Lagunitas Brewing Company, out of Petaluma, CA, is quickly becoming my new favorite brewery on the West Coast.  They’ve been consistently putting out beers ranging from traditional interpretations of old school styles to extreme offerings that push the envelope in many different ways.  Take the Lagunitas Pils for example.  Pilsner isn’t exactly the flashiest of styles, but it’s a traditional lager that’s been around for quite some time and countless interpretations have been put out by hundreds if not thousands of breweries.  Lagunitas absolutely nails it with their Pils and presents one of the best interpretations that you’ll find outside of the Czech Republic and Germany.  Crisp, dry, refreshing – It’s everything you’ll ever want in a Pilsner.   Click here for one of the coolest features ever found on a brewery website – A virtual video tasting of the Pils.

While I enjoy throwbacks to older styles as much as the next guy, lately I’ve been more into the “Extreme” categories that are about as subjective as it comes in the beer world.  My favorite beer of late from Lagunitas is their Hop Stoopid Ale.  I’m a big fan of the citrusy, grapefruity hop profiles found out West and this Imperial IPA fits the bill perfectly.  Certainly not traditional by definition, which is why it’s great to see that Lagunitas can work both sides of the beer spectrum so nicely.  Today though, I want to present a tasting on what I think is a brew that will turn any good Alehead onto Lagunitas’ hoppy vibe.  That beer, is the Little Sumpin’ Extra! Ale.

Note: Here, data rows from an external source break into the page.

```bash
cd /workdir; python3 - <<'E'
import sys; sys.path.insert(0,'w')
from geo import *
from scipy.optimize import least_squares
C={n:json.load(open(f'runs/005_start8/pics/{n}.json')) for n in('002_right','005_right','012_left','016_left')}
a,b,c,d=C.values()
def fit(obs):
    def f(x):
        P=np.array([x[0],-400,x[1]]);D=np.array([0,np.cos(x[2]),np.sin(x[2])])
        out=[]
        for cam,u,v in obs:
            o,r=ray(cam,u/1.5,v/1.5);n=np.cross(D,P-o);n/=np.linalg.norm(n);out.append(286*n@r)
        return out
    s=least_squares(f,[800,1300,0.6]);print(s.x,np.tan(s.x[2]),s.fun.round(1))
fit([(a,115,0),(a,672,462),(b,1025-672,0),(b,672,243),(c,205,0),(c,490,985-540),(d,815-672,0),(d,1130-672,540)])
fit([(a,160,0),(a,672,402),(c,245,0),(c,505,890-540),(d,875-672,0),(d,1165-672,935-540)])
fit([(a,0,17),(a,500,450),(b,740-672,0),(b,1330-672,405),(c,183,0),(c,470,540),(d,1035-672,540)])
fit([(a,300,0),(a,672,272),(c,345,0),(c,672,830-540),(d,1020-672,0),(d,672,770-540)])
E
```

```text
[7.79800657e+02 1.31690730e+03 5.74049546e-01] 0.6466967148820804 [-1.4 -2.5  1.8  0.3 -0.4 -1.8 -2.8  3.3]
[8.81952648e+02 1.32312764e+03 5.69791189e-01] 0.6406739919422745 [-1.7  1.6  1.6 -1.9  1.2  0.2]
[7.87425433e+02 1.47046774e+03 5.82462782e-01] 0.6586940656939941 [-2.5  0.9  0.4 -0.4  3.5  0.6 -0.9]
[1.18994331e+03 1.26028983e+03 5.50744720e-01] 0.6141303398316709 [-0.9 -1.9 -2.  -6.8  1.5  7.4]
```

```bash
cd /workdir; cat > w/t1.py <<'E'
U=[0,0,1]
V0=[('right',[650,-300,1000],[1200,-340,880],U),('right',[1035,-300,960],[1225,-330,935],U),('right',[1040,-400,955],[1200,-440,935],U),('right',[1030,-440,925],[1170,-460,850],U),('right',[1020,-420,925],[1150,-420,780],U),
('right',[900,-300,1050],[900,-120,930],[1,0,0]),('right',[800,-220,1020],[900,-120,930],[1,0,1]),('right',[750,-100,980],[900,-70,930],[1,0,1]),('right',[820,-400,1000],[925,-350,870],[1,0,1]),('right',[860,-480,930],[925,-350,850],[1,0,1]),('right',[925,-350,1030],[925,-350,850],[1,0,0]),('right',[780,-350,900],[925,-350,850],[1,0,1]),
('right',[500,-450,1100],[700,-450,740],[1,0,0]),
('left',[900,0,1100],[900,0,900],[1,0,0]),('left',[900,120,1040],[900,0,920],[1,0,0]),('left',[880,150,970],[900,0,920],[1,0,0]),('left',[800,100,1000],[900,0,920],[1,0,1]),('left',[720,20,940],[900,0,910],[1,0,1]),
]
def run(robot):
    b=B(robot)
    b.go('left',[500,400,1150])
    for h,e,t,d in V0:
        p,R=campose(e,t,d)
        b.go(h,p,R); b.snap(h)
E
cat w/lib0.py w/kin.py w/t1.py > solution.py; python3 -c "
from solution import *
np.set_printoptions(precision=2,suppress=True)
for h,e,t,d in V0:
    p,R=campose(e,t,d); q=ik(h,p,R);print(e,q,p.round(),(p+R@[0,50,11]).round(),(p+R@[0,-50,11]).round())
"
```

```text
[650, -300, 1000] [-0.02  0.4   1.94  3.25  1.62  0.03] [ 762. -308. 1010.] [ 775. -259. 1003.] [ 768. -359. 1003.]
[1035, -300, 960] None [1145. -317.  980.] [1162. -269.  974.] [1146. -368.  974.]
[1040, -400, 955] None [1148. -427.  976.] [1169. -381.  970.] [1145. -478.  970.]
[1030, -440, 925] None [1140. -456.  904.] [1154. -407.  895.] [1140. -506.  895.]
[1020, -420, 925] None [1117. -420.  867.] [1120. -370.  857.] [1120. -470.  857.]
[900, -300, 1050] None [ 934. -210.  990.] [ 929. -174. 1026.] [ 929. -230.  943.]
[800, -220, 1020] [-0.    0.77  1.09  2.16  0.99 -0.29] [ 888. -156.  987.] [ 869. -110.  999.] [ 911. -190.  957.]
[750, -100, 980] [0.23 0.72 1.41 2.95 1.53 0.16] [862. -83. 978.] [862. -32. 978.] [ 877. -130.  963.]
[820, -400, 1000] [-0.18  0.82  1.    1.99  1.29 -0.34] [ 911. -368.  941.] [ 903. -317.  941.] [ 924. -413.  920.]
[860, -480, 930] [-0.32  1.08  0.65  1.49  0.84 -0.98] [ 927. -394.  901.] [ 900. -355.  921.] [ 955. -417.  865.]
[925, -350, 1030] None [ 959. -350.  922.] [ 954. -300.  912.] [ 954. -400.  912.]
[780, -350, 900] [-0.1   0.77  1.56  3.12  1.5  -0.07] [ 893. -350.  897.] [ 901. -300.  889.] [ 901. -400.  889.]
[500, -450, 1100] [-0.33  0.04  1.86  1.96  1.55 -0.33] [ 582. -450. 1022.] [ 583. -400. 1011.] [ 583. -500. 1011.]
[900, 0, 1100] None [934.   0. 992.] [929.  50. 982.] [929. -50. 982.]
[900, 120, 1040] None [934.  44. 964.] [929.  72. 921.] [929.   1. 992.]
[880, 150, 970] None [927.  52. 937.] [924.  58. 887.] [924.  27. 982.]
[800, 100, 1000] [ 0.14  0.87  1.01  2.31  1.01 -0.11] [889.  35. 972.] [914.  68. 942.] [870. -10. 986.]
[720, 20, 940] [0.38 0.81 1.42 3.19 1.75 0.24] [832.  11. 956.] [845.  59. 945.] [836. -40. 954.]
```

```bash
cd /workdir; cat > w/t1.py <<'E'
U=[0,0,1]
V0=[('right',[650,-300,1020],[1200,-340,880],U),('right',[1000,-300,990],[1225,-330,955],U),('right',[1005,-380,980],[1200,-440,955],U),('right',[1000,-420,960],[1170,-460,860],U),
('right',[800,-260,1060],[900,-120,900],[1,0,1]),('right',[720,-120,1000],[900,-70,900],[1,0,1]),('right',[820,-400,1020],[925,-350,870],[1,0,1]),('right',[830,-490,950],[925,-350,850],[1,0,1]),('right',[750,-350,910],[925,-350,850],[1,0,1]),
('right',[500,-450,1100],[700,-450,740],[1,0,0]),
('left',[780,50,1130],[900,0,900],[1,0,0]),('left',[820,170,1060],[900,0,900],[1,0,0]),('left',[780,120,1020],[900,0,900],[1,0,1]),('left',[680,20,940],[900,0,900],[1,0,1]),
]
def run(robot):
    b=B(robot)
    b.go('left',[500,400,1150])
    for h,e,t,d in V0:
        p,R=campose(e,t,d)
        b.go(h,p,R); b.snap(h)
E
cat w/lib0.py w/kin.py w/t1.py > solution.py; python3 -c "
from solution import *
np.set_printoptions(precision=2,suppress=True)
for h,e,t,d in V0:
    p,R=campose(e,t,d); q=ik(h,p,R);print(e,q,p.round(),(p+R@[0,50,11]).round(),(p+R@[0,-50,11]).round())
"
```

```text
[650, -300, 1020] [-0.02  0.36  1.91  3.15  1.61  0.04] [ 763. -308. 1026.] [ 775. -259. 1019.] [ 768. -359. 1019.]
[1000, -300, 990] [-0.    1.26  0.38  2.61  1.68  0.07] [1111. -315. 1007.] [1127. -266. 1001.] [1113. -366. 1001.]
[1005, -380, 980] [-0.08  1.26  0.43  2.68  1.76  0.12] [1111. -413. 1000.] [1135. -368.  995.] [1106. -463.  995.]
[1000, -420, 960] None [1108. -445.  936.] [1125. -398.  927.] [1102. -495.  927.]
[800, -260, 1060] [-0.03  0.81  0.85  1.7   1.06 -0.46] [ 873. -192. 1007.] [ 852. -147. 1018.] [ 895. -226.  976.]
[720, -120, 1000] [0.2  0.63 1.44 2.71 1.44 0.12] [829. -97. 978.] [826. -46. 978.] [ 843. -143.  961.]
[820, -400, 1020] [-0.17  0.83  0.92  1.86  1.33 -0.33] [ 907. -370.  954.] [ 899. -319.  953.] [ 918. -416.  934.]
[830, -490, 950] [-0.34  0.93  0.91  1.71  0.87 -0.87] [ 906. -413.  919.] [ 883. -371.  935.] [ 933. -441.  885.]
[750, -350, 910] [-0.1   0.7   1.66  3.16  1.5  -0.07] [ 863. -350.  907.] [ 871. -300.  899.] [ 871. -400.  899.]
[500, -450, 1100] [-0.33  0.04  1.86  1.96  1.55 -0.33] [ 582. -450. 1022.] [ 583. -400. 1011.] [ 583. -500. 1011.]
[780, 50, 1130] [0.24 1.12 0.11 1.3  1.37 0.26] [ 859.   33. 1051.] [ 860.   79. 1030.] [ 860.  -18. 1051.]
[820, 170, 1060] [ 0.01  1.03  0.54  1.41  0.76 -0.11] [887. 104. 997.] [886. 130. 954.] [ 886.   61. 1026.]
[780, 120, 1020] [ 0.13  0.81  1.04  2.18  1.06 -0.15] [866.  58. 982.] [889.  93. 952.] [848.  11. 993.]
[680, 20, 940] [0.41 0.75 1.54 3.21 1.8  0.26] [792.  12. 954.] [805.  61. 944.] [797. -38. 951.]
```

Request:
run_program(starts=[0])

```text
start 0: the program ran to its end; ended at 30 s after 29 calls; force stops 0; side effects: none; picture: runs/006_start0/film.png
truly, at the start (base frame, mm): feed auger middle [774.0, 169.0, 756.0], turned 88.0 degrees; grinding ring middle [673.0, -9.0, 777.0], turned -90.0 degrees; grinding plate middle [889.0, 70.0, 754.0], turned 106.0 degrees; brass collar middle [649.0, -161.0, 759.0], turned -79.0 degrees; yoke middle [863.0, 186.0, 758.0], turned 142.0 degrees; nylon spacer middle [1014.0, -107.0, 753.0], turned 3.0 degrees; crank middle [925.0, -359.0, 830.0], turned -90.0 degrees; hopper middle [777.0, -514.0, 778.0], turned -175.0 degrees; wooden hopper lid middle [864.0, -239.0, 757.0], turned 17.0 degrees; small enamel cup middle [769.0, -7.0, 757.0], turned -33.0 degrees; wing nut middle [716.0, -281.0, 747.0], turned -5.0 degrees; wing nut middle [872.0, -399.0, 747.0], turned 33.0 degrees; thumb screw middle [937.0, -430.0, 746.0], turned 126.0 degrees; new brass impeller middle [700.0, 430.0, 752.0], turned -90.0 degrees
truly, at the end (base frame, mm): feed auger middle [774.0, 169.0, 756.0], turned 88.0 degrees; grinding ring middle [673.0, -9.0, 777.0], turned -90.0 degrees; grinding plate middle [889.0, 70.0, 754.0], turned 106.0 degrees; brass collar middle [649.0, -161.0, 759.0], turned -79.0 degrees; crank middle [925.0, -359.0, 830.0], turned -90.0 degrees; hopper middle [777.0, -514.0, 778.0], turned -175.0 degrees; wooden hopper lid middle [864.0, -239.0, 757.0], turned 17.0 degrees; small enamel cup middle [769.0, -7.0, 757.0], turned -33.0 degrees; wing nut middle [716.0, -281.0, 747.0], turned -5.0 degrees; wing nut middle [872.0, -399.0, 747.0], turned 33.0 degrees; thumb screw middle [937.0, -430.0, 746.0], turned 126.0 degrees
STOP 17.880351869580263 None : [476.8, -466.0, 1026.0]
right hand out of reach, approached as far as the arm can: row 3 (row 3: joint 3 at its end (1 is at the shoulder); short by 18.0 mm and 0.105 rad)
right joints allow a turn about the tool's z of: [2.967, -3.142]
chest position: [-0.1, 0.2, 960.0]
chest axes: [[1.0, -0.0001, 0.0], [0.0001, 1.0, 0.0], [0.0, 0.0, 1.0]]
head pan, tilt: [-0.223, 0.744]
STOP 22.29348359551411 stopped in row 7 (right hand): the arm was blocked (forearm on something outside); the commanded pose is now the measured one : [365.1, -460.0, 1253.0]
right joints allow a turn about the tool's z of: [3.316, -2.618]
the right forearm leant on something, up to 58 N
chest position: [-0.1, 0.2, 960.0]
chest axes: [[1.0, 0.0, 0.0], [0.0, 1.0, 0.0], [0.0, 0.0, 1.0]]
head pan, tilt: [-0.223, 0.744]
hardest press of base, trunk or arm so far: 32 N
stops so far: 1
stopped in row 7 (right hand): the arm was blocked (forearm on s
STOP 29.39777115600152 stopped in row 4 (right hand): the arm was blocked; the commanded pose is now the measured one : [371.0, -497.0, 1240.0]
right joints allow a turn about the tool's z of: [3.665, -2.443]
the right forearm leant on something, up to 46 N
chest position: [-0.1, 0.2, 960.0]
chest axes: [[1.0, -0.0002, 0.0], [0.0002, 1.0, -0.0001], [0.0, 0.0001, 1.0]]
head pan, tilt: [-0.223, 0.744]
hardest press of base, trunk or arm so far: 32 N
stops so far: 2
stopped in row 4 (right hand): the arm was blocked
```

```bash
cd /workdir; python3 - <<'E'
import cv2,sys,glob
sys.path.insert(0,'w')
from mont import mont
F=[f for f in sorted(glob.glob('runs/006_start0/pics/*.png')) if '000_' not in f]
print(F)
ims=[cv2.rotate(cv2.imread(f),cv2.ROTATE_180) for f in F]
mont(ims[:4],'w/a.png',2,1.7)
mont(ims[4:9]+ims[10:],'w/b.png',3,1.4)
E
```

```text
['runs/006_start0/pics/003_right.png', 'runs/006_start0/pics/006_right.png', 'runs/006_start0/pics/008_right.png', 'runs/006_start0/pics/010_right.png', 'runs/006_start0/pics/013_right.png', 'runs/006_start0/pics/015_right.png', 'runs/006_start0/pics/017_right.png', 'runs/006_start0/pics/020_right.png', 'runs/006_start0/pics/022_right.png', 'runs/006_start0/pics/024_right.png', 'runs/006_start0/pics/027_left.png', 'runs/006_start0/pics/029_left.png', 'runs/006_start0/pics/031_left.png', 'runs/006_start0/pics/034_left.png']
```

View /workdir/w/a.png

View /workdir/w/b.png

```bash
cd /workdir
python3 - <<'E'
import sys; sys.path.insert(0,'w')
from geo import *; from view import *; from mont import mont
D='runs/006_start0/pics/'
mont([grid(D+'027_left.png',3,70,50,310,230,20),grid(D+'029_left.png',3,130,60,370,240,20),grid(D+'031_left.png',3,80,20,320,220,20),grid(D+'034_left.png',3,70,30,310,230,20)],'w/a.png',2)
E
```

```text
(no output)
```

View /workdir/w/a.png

This new offering is an updated version, or I guess an amped up version, of their Little Sumpin’ Sumpin’ Ale that was brewed with a combination of wheat and barley malts as well as a huge dose of citrusy hops.  Poured from a bomber into a Paper City Brewery Pint Glass (No reason, just what was clean), you’re immediately presented with a glorious head of rich, orange-hued goodness that oozes up to the top with a tightly knit lace.  At 8%+ ABV, I barely noticed any alcohol on the nose and instead just got smacked in the face with a delicious mix of pine, resin, floral, and citrus hops.  The underlying grapefruit, similar to what you’d get from a good New Zealand Sauvignon Blanc for our wine aficionados, is present from beginning to end.  Slightly bitter on the tongue, but nothing crazy.  A nice malty backbone balances the clear abundance of hops.  I really don’t detect any of the wheat that’s mixed into the grist but that’s probably just my unsophisticated taste buds and really no fault of the brewer.  Mouthfeel is always tricky with Imperial/Double IPA’s since the hops alter your palette to a great extent.  I would say that mouthfeel is a touch dry, coats the entire pie hole evenly, but overall it’s right in the middle between light and heavy.  Drinkability for me is extremely high and I wished that I had another 22oz lined up after this one.  That said, I’m sure there are many Aleheads out there that wouldn’t be able to handle any more than a glass of this Imperial Goddess.  You pussies.

Like pretty much everything I’m drinking these days, I’ll give the Lagunitas Little Sumpin’ Extra! Ale a 3.5 hop rating.  What can I say?  I know how to pick good beer.  Availability around me is a bit tricky with this brewery and it seems that I’m missing out on some of their better offerings so I’ll be sure to keep my eyes out for anything new on the package store shelves.  If you’re into big hop bombs, which I know some of you are, make sure you grab yourself a bottle of this beauty (And the Hop Stoopid for that matter).  You won’t be disappointed.


  1. here, here. Lagunitas is an excellent brewery. All their IPA offerings I’ve had have been excellent. The beers are regularly on tap in the greater Seattle area, but I have not Little Sumpin’ Extra. I’m sure I can convince my local pub to pick it up on tap.

  2. I cracked into a few bottles of Lagunitas’ A Little Sumpin’ Sumpin’ Ale on Saturday per your recommendation, Doc – a tremendous brew. I can’t believe it’s an American Pale Wheat – a massive blast of citrus and pine with glorious bitterness on the balance. Thanks for turning us onto the Sumpin’ series!